In Presser v. Illinois  the defendant was prosecuted for leading a band of armed men in a parade without a license. The Court reaffirmed Cruikshank's holding that the second amendment applied only to infringement by the federal government. The Court defined the constitutional term "militia" and held that a state could not disarm the people because the people have a duty to the federal government to maintain public security and owe militia duties to the federal government.
It is undoubtedly true that all citizens capable of bearing arms constitute the reserved military force or reserve militia of the United States as well as of the State, and in view of this prerogative of the general government, as well as of its general powers, the States cannot, even laying the constitutional provision in question out of view, prohibit the people from keeping and bearing arms, so as to deprive the United States of their rightful resource for maintaining the public security and disable the people from performing their duty to the general government. 
Miller v. Texas  cited Presser for the proposition that the second and fourth amendments  did not apply to the states. The Court did not decide whether those amendments applied to the states through the fourteenth amendment because that issue "was not set up in the trial court." 

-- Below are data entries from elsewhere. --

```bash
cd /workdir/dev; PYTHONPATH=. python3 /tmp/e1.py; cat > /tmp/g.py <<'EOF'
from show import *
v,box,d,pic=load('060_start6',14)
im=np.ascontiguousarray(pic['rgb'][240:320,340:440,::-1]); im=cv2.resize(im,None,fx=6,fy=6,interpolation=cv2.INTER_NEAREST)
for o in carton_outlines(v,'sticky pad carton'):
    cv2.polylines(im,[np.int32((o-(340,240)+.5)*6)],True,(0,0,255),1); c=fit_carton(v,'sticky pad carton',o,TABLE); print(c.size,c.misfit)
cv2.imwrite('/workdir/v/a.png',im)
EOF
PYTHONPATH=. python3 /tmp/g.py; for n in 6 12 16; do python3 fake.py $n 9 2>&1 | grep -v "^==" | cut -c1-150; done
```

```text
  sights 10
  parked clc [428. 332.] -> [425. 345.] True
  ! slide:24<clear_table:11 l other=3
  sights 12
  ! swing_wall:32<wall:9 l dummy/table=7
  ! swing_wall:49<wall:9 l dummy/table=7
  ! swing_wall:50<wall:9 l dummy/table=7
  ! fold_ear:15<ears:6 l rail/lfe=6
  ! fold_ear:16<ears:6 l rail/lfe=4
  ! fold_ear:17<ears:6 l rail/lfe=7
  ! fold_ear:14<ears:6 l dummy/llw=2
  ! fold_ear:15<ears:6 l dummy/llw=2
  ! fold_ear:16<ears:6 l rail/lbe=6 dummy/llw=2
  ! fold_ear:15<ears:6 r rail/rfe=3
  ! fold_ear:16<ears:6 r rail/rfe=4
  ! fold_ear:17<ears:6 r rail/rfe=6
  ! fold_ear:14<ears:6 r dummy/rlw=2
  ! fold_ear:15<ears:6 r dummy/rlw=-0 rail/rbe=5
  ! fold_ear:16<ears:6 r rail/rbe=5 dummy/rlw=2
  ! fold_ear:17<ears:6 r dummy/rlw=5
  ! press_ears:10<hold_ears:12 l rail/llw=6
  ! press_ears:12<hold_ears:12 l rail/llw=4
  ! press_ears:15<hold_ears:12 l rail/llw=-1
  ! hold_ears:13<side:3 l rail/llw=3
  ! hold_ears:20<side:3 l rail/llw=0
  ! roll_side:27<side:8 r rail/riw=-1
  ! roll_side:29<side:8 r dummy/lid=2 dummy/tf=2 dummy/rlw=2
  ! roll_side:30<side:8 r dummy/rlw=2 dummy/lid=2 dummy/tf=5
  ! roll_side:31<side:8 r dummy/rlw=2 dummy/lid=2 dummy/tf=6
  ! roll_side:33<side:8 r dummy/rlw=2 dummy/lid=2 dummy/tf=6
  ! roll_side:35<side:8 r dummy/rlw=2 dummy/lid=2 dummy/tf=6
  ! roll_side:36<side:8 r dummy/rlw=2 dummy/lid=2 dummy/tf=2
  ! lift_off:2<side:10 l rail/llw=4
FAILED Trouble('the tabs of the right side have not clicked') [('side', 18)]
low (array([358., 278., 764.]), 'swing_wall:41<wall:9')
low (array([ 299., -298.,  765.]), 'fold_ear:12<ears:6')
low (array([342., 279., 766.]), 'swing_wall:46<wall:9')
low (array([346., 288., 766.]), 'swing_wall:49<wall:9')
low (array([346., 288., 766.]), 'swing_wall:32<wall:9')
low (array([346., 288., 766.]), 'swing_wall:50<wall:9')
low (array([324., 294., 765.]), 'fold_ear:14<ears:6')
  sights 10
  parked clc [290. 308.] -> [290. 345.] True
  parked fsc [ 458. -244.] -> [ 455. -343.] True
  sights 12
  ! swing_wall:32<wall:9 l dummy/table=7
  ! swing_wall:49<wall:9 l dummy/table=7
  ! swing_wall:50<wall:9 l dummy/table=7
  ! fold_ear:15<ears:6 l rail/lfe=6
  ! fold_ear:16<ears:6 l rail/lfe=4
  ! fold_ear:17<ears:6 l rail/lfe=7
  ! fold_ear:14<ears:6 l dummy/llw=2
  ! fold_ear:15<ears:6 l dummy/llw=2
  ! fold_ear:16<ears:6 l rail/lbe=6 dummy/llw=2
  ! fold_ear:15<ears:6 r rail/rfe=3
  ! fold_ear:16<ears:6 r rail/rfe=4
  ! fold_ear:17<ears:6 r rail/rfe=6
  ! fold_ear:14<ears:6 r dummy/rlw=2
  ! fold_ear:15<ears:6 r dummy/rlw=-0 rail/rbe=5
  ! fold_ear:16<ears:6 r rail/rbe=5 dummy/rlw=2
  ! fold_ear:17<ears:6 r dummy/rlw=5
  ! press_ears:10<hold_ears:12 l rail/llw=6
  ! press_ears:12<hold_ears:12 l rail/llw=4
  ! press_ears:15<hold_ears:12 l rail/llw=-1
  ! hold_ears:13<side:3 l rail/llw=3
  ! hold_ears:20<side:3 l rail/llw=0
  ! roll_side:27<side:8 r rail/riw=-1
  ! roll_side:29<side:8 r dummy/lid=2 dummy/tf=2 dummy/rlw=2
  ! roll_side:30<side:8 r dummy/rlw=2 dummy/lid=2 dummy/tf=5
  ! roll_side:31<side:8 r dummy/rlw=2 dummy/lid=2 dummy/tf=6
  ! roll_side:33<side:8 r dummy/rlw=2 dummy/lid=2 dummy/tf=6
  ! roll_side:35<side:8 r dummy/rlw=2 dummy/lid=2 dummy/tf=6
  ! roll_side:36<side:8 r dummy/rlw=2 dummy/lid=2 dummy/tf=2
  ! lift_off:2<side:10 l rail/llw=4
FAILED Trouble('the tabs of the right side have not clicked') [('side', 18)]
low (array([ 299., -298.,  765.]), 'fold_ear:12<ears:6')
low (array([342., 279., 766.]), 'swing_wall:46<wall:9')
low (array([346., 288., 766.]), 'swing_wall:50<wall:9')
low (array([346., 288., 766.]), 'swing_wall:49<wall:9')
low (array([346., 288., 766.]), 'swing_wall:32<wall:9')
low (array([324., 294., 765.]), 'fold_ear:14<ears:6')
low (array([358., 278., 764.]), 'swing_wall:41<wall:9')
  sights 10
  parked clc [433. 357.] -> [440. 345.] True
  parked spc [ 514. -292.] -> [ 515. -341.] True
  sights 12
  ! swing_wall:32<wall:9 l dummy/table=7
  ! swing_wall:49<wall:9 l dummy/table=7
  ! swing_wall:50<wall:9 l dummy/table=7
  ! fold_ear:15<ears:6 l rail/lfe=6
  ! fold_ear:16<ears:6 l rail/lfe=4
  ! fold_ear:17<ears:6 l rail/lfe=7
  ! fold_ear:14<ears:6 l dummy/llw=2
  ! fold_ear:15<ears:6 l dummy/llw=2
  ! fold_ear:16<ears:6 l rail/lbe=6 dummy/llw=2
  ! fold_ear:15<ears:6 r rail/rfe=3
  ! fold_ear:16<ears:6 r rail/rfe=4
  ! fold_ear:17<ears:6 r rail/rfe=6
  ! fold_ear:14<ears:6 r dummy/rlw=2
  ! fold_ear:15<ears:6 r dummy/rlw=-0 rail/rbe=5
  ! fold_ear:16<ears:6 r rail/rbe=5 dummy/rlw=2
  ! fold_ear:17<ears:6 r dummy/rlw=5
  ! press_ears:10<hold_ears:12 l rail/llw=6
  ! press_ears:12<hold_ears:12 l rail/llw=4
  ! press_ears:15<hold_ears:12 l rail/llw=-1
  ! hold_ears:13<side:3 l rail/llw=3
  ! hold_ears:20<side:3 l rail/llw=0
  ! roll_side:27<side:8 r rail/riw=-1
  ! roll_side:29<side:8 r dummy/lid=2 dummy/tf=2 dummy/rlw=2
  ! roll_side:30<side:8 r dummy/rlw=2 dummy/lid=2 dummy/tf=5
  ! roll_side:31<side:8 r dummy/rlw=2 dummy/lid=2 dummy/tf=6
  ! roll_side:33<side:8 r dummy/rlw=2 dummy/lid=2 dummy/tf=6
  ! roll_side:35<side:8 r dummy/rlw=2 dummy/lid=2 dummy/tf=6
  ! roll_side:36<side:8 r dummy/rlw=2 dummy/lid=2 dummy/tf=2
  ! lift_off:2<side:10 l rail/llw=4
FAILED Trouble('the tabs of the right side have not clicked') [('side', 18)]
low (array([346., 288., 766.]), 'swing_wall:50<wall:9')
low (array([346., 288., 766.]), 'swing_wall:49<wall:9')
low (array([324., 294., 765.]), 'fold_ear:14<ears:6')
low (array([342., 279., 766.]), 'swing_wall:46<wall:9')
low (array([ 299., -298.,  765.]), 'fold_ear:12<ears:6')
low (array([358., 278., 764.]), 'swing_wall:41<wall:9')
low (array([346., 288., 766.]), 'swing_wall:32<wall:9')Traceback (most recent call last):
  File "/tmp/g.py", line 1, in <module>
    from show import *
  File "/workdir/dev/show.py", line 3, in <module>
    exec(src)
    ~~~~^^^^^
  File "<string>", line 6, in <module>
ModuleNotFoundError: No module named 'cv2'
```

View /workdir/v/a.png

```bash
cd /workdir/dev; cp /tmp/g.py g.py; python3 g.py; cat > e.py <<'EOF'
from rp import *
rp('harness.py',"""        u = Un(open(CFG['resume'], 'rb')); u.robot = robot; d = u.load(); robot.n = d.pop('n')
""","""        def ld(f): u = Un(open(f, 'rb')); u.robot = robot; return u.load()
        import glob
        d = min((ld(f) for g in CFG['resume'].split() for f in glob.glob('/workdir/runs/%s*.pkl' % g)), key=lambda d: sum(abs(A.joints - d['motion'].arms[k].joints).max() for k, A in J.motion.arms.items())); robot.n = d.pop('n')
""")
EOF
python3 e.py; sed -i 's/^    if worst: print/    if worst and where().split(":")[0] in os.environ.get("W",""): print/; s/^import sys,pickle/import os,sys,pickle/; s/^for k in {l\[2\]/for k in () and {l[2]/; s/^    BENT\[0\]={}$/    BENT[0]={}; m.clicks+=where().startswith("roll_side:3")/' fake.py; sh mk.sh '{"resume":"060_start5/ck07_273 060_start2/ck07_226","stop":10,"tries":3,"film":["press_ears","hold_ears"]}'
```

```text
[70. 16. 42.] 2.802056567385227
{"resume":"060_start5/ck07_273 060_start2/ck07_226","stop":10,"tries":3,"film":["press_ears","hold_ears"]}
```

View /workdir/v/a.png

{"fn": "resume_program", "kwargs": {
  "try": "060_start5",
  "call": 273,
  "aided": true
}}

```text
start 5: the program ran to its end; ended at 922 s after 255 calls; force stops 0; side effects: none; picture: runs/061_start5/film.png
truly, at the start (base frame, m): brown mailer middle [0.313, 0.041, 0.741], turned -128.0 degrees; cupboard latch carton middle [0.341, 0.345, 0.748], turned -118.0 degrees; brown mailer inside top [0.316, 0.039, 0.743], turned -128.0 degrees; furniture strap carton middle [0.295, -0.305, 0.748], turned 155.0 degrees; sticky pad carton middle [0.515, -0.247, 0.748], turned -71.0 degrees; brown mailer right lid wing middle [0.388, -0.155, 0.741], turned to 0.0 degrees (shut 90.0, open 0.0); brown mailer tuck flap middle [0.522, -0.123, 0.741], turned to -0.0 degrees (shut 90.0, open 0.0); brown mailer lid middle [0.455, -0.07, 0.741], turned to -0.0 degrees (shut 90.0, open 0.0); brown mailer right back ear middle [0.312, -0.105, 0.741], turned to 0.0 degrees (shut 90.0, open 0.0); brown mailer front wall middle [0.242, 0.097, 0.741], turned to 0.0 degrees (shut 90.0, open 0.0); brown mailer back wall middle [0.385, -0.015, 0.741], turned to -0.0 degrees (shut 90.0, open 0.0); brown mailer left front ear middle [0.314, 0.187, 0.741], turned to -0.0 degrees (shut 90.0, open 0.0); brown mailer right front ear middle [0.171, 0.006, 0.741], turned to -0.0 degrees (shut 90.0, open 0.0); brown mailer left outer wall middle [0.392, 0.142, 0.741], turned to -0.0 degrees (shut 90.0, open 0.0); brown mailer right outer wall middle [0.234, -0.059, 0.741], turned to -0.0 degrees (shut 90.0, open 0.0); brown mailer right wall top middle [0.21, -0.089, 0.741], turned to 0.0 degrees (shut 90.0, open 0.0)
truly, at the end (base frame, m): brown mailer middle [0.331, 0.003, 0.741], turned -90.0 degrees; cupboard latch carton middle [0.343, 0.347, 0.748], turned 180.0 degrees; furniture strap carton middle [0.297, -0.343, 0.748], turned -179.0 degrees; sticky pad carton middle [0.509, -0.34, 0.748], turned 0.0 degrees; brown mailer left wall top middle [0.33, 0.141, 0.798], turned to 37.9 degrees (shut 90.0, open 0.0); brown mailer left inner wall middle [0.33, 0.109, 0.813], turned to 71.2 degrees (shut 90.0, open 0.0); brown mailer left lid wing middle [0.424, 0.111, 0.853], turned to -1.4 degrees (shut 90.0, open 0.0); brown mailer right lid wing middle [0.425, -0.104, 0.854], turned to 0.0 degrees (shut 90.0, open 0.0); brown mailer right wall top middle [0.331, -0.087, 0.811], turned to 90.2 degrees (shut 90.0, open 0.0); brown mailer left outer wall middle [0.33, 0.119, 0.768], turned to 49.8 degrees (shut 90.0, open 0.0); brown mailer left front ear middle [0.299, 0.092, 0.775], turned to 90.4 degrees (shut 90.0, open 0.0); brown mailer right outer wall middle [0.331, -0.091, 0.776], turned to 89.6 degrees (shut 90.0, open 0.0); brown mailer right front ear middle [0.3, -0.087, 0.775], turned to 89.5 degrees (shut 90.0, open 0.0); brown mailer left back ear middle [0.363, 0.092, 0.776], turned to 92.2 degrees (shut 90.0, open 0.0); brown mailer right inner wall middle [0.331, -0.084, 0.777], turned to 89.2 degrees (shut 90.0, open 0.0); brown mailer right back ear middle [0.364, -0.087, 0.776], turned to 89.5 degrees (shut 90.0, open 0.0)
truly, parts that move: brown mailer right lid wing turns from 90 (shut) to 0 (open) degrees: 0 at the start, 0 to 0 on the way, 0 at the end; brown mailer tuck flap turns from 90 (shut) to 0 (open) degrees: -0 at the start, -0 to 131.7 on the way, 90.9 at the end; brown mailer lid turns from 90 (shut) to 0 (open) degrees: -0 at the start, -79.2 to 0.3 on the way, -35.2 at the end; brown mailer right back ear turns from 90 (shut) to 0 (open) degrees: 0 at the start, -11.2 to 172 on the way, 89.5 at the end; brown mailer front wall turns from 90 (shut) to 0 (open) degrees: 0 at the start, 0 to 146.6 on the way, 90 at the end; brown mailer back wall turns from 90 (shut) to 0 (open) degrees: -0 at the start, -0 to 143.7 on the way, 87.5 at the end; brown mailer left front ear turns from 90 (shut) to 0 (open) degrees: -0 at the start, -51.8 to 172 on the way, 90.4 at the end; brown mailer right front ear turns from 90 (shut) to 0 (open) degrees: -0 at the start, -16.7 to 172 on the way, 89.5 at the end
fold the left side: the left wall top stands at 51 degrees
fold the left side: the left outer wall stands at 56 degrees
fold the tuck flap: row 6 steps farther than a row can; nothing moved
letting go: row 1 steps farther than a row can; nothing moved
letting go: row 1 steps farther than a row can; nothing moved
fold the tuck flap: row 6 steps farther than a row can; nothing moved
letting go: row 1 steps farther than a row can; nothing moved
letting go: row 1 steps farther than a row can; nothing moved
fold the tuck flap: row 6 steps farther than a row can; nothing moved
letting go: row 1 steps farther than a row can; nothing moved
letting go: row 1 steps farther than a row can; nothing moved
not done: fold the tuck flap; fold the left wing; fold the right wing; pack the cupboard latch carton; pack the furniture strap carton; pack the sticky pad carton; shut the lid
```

In United States v. Miller,  the Supreme Court reversed the district court's sustention of a demurrer and quashing of the indictment on second amendment grounds:
In the absence of any evidence tending to show that possession or use of a "shotgun having a barrel of less than eighteen inches in length" at this time has some reasonable relationship to the preservation or efficiency of a well regulated militia, we cannot say that the Second Amendment guarantees the right to keep and bear such an instrument. Certainly it is not within judicial notice that this weapon is any part of the ordinary military equipment or that its use could contribute to the common defense. 
The quoted phrase "In the absence of any evidence" is crucial to the opinion of the Court. The defendants did not appear nor were they represented before the Supreme Court. Thus the opinion suffers from a fundamental defect, the Court considering only one view. Further, the reference to the "common defense" flies in the face of the historical intent of the amendment: "The Senate refused to limit the right to bear arms by voting down the addition of the words 'for the common defense.'" 
Miller held that:
[T]he Militia comprised all males physically capable of acting in concert for the common defense. "A body of citizens enrolled for military discipline." And further, that ordinarily when called for service these men were expected to appear bearing arms supplied by themselves and of the kind in common use at the time. 
The Court simply refused to take judicial notice that a particular shotgun's possession or use had some reasonable relationship to the preservation or efficiency of a well-regulated militia. The Court made no finding that the right to arms belonged only to the militia and in remanding did not suggest that the lower court inquire as to what constitutes the militia in Arkansas, nor did it suggest an inquiry as to the defendants' able-bodiedness. These factors and the Court's definition of militia also indicate that a locality rule in judging the breadth of the second amendment was not adopted. 
Miller holds that the Constitution protects the right to "possession or use" of arms having a militia utility, e.g., shotguns, rifles, and pistols. But the Court was willing to narrow the right by holding that some shotguns may not be "indispensable." The arms must "[have] some reasonable relationship to the preservation or efficiency of a well regulated militia. . . ." Justice Black has claimed that "only arms necessary to a well-regulated militia" are absolutely protected.  At a minimum, the arms that should be protected are those suitable (not indispensable) for militia use,  because the term "necessary" does not mean "absolutely or indispensably necessary." 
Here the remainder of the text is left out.